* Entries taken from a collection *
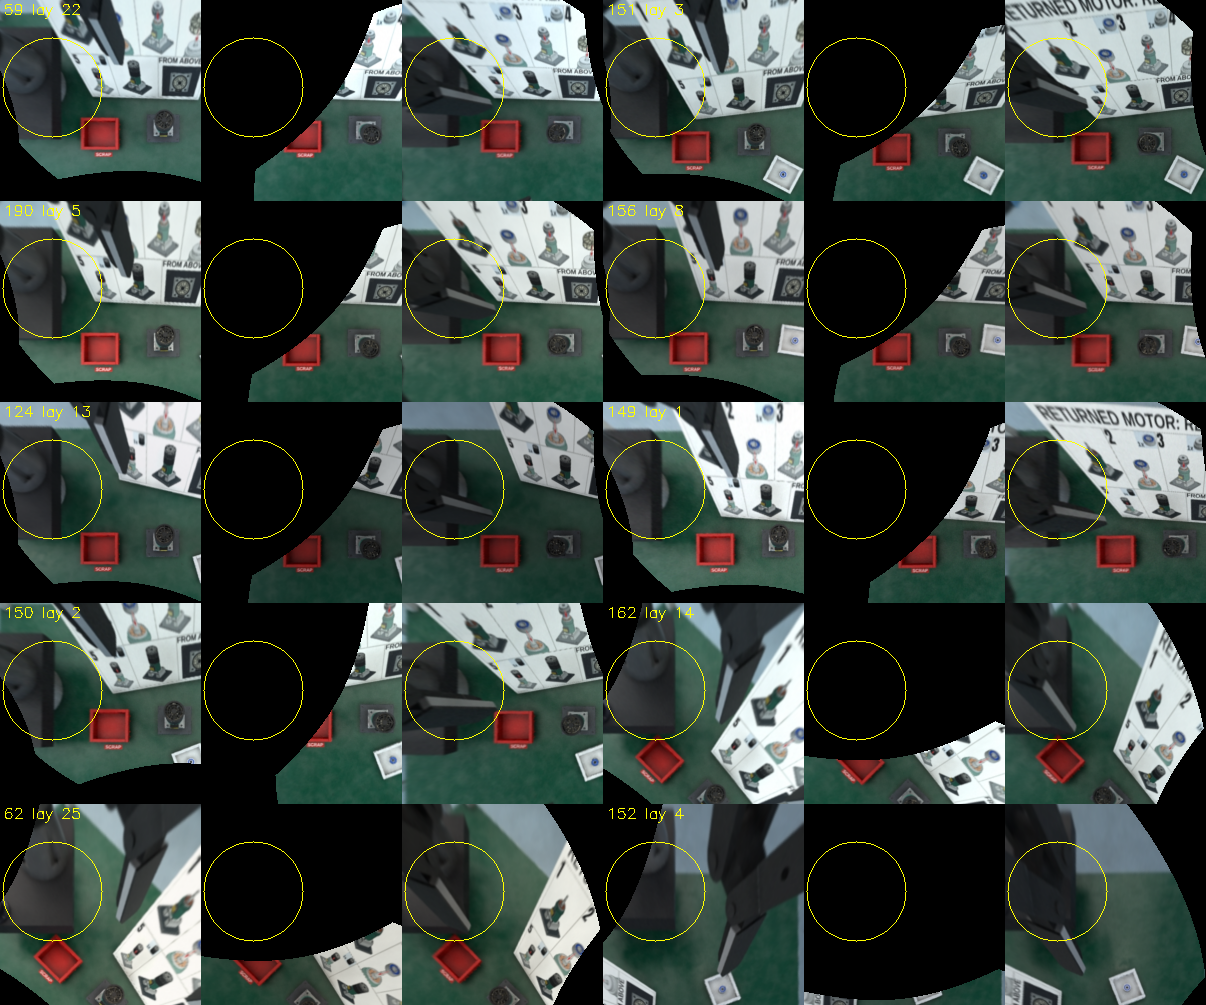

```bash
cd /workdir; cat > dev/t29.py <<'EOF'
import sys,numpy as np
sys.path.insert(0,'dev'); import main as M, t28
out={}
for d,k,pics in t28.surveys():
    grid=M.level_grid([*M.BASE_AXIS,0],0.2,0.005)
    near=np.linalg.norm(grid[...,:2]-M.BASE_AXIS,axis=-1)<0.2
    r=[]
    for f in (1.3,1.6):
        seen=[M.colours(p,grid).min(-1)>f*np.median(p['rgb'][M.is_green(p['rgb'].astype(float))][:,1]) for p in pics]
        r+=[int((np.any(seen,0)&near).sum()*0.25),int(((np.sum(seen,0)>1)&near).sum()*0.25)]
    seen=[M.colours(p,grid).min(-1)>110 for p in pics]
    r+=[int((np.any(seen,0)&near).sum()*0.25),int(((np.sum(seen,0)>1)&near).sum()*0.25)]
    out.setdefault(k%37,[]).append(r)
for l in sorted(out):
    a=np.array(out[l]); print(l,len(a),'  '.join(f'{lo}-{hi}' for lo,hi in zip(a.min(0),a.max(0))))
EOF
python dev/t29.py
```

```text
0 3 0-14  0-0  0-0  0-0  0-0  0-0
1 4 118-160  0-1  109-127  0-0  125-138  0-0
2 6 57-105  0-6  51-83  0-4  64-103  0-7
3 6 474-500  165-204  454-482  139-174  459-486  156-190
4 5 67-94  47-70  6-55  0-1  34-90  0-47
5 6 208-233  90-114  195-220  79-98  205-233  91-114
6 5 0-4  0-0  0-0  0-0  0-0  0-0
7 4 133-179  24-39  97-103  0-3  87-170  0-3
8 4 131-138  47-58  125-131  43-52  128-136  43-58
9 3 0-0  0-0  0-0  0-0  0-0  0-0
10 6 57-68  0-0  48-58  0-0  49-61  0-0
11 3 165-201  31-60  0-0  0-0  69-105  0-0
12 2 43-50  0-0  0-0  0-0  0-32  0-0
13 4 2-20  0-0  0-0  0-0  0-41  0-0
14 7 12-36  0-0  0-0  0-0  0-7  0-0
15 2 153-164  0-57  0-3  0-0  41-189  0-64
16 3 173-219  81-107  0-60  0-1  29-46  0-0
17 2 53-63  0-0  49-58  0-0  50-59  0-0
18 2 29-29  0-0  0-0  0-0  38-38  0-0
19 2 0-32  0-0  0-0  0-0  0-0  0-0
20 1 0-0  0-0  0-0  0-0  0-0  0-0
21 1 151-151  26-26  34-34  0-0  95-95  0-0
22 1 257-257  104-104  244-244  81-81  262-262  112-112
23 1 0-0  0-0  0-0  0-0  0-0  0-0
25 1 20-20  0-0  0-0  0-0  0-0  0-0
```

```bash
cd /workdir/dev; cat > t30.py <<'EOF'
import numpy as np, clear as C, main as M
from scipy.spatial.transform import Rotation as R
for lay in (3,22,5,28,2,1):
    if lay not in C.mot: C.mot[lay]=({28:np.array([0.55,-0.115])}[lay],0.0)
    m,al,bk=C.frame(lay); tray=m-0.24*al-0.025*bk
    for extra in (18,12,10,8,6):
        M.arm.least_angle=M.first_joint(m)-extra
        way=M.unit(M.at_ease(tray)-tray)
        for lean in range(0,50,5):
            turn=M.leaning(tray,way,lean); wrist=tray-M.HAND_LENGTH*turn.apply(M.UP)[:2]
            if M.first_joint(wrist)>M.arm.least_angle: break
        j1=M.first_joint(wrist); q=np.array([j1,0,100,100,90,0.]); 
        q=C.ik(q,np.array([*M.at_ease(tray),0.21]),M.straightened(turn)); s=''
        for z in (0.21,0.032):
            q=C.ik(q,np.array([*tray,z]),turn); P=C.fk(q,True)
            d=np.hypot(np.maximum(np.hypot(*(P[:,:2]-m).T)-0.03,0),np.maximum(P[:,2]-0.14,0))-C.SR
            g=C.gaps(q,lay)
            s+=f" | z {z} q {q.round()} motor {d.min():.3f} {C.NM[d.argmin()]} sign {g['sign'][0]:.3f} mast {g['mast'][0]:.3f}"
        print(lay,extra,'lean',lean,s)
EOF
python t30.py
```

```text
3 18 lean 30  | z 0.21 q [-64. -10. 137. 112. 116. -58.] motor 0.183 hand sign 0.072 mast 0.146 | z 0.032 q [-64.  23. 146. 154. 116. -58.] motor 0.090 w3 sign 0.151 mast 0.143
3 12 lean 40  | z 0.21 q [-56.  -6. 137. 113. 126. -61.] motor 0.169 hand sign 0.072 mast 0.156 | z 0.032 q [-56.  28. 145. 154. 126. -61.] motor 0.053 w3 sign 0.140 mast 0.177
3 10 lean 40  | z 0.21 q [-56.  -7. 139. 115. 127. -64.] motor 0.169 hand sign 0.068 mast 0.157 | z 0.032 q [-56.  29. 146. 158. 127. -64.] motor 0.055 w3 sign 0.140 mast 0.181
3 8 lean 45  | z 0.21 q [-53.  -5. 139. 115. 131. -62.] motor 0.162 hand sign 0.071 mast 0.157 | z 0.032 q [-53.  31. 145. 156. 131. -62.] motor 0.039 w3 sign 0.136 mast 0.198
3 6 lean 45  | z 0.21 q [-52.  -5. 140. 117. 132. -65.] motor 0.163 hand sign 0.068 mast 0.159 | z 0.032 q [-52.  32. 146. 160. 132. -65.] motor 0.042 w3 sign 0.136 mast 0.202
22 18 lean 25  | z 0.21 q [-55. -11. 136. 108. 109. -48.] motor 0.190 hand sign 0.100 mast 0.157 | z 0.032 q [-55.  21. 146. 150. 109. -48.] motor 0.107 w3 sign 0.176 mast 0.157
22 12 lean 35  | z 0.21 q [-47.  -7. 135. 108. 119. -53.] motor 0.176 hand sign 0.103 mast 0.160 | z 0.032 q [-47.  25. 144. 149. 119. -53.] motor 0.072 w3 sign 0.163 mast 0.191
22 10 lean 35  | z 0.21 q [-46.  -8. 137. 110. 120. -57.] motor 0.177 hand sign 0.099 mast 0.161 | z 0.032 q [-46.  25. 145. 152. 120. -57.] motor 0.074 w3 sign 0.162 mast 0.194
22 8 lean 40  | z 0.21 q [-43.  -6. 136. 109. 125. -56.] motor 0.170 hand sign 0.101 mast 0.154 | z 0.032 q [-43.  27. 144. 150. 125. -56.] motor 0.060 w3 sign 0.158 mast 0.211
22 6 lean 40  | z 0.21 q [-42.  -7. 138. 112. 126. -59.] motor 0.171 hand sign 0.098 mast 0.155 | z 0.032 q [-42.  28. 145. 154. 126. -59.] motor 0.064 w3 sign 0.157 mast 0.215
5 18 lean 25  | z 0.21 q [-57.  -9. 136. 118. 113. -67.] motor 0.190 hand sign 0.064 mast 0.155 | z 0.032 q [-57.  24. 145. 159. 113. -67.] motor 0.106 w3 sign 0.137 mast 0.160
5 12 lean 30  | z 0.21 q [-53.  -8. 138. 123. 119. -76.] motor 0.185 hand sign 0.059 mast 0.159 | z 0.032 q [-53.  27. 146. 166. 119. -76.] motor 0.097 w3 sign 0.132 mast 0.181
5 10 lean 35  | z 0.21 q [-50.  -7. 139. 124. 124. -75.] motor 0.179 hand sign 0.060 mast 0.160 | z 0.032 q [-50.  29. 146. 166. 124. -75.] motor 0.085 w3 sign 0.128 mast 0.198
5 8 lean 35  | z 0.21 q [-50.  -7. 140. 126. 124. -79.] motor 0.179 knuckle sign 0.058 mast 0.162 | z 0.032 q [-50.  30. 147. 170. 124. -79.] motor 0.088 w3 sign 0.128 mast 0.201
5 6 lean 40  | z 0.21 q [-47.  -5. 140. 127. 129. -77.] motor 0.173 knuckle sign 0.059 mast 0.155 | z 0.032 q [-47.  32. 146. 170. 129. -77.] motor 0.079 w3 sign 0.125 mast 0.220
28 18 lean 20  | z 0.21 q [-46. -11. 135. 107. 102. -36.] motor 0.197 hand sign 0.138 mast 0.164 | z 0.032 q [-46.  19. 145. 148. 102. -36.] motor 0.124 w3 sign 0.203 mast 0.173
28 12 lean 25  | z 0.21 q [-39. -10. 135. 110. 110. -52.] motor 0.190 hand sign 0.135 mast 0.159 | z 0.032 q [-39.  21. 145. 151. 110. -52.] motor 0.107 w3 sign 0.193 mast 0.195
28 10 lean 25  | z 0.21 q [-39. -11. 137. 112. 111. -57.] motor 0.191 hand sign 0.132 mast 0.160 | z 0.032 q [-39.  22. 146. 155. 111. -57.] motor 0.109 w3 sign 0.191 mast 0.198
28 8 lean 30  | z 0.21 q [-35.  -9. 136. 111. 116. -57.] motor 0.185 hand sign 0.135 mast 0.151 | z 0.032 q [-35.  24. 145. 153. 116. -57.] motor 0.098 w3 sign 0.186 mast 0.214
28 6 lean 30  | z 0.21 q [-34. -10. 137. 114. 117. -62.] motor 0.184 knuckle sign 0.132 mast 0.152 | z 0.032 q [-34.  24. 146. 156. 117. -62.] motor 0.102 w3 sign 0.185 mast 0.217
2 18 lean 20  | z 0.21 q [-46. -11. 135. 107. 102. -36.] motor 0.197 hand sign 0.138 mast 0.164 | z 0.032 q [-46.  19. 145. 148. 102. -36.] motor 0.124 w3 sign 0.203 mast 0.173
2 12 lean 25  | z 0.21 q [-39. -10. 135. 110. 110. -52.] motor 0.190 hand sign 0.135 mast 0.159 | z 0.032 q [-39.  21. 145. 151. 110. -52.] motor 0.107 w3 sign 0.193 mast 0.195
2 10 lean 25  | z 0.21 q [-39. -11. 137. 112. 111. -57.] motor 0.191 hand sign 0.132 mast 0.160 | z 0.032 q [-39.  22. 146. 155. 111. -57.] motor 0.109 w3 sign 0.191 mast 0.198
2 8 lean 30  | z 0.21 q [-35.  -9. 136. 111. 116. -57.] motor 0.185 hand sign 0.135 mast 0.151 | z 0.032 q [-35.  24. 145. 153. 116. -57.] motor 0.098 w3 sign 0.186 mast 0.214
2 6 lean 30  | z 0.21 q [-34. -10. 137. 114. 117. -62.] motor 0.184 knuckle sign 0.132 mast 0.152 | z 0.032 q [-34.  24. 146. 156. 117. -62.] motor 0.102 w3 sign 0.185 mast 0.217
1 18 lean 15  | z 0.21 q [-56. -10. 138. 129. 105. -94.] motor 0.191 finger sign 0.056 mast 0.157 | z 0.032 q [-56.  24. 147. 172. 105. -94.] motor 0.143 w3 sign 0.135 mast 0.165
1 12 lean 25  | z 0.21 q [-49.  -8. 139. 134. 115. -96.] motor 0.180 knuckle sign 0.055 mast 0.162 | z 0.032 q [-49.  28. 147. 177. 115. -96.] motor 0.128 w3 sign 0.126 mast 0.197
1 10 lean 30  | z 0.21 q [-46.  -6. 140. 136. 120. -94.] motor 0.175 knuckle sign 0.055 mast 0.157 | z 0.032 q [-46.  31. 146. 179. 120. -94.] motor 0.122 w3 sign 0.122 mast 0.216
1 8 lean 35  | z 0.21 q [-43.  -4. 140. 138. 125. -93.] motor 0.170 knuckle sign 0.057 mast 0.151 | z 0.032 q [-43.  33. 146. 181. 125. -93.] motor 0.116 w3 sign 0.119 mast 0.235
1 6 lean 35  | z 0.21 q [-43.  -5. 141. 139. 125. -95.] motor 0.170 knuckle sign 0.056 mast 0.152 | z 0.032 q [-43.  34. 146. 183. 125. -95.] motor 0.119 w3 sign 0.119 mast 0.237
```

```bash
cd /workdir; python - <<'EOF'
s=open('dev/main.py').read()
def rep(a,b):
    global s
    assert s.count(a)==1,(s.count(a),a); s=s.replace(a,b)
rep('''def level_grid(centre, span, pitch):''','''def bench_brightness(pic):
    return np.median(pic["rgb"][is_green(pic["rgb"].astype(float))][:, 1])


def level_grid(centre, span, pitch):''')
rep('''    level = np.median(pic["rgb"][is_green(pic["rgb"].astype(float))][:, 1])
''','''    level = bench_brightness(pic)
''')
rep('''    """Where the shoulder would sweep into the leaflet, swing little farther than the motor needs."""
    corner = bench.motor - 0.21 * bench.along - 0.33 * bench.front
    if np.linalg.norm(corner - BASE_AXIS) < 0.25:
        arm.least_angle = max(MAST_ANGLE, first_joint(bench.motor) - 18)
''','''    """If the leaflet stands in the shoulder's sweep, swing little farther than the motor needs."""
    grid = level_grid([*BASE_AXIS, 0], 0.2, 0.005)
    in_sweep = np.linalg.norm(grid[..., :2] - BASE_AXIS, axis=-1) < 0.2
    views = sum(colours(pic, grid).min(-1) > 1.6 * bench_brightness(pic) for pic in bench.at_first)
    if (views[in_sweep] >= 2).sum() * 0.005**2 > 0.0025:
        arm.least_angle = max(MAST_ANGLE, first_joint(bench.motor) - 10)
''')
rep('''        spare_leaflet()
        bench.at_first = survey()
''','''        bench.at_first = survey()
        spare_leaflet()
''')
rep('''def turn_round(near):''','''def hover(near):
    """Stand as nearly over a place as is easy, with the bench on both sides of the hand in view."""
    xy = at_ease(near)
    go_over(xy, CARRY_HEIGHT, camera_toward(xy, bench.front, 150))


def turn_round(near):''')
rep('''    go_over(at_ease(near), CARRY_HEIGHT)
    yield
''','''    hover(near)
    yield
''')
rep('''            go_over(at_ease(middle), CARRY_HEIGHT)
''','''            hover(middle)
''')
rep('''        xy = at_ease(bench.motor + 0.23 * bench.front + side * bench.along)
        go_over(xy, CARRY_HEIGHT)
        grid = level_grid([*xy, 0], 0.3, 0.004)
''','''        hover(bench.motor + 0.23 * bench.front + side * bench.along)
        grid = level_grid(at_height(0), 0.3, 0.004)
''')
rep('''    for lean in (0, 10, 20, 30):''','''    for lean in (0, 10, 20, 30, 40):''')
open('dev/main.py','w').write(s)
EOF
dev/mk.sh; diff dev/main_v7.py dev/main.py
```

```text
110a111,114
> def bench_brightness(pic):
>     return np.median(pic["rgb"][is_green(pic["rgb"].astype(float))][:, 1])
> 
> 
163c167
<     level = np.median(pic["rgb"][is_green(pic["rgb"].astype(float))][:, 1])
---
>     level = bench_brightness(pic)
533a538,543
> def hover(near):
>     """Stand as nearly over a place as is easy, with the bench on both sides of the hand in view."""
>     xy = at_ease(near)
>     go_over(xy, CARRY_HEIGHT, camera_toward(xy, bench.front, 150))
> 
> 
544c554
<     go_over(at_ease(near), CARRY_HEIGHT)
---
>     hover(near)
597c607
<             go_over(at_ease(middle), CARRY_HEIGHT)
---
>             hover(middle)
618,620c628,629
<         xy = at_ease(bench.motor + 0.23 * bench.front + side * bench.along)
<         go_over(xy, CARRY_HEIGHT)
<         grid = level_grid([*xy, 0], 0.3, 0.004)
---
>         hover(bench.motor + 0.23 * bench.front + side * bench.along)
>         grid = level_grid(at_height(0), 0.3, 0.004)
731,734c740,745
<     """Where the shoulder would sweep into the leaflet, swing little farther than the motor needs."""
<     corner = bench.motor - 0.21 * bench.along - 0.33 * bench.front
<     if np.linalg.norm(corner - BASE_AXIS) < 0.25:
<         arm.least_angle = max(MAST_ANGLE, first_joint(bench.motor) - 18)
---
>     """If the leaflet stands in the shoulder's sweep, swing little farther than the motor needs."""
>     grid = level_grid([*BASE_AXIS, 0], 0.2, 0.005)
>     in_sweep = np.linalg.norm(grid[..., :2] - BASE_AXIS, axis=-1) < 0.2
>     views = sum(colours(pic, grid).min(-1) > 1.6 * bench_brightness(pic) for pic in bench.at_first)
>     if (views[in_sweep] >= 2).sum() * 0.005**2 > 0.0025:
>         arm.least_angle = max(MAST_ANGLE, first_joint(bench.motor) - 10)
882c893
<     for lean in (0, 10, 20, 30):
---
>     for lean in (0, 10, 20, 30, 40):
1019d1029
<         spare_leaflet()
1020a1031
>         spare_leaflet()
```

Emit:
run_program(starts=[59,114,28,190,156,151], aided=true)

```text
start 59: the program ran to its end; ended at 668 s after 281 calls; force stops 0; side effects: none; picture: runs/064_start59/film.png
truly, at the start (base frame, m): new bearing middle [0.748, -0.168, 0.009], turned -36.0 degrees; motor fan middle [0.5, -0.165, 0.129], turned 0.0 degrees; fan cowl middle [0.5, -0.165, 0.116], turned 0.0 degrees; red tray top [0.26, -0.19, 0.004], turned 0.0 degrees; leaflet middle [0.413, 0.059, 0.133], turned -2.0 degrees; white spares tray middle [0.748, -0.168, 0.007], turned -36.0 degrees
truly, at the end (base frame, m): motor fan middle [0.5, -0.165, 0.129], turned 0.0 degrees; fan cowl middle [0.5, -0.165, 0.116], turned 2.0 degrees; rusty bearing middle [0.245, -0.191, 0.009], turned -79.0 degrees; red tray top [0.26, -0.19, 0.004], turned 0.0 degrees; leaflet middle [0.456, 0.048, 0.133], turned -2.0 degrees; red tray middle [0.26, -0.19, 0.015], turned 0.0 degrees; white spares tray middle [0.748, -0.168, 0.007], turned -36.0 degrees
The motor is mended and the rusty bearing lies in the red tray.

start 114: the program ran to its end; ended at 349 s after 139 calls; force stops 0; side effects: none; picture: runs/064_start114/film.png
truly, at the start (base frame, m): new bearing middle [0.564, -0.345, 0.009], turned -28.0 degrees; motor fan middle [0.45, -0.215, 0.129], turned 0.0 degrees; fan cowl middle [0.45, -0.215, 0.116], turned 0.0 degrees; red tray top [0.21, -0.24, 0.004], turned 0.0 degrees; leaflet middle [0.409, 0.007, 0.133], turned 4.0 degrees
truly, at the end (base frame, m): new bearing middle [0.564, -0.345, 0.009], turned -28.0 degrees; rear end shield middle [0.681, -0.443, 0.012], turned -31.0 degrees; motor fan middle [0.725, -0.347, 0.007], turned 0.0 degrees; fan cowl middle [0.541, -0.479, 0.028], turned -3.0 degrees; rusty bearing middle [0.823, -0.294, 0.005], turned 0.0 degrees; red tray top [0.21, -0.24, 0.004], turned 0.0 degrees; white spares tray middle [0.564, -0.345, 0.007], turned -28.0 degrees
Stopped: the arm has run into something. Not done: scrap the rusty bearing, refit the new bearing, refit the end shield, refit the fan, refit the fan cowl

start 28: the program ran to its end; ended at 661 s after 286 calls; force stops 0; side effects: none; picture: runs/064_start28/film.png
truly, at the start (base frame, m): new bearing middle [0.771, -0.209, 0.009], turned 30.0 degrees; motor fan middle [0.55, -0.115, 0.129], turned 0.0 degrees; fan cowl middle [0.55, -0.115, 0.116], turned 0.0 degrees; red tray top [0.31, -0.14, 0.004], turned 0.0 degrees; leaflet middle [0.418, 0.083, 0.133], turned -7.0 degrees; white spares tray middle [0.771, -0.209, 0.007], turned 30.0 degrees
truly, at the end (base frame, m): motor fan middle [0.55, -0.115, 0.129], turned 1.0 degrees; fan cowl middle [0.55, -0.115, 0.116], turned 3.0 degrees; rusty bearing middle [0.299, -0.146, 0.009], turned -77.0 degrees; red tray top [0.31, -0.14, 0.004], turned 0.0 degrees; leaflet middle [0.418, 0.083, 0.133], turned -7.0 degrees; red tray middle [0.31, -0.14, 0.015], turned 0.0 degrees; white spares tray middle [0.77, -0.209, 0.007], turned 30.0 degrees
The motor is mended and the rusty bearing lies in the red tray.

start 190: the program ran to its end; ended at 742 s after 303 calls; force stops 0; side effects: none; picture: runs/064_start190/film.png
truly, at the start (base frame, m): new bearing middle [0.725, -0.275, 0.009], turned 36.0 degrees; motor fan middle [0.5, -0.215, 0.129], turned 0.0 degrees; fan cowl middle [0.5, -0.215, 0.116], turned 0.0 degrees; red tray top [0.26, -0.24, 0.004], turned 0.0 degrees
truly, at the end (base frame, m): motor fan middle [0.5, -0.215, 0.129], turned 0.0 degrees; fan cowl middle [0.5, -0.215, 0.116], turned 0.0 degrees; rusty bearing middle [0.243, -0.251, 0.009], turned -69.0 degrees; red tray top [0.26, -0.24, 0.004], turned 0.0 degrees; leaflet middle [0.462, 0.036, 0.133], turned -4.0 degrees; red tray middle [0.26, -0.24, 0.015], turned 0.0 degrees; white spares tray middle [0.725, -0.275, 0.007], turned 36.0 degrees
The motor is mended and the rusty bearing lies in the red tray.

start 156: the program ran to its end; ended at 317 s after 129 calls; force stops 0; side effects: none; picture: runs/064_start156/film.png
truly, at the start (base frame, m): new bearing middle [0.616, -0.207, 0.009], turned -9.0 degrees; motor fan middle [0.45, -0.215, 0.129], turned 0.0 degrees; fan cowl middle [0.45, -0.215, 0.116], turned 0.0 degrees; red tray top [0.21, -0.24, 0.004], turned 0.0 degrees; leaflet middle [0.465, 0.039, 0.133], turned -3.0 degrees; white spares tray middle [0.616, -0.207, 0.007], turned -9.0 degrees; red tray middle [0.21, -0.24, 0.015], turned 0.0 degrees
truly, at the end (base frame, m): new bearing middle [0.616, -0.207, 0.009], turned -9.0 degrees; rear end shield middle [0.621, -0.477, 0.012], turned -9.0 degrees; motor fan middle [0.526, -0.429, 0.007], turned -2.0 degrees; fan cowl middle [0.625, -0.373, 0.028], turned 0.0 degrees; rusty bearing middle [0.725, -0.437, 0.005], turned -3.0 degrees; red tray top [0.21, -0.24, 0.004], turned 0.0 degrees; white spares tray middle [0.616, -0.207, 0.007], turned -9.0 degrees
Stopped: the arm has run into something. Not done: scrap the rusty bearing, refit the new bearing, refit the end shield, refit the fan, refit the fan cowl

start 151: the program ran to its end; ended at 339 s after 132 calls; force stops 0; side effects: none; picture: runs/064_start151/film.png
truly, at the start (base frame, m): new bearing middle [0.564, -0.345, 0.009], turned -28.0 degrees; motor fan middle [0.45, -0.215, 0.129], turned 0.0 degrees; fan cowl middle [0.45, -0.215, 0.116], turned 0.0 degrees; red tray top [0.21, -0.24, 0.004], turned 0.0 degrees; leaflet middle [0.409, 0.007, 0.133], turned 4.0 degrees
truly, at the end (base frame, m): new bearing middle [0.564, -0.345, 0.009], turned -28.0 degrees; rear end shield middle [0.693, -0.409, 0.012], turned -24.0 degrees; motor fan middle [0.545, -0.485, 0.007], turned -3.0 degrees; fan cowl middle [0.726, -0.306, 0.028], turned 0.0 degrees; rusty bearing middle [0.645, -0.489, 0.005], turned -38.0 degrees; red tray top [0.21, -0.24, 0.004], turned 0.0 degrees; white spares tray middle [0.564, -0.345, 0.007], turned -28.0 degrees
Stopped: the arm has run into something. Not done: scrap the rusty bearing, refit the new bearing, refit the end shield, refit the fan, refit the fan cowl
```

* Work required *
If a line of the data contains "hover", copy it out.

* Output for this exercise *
rep('''def turn_round(near):''','''def hover(near):
''','''    hover(near)
''','''            hover(middle)
''','''        hover(bench.motor + 0.23 * bench.front + side * bench.along)
> def hover(near):
>     hover(near)
>             hover(middle)
>         hover(bench.motor + 0.23 * bench.front + side * bench.along)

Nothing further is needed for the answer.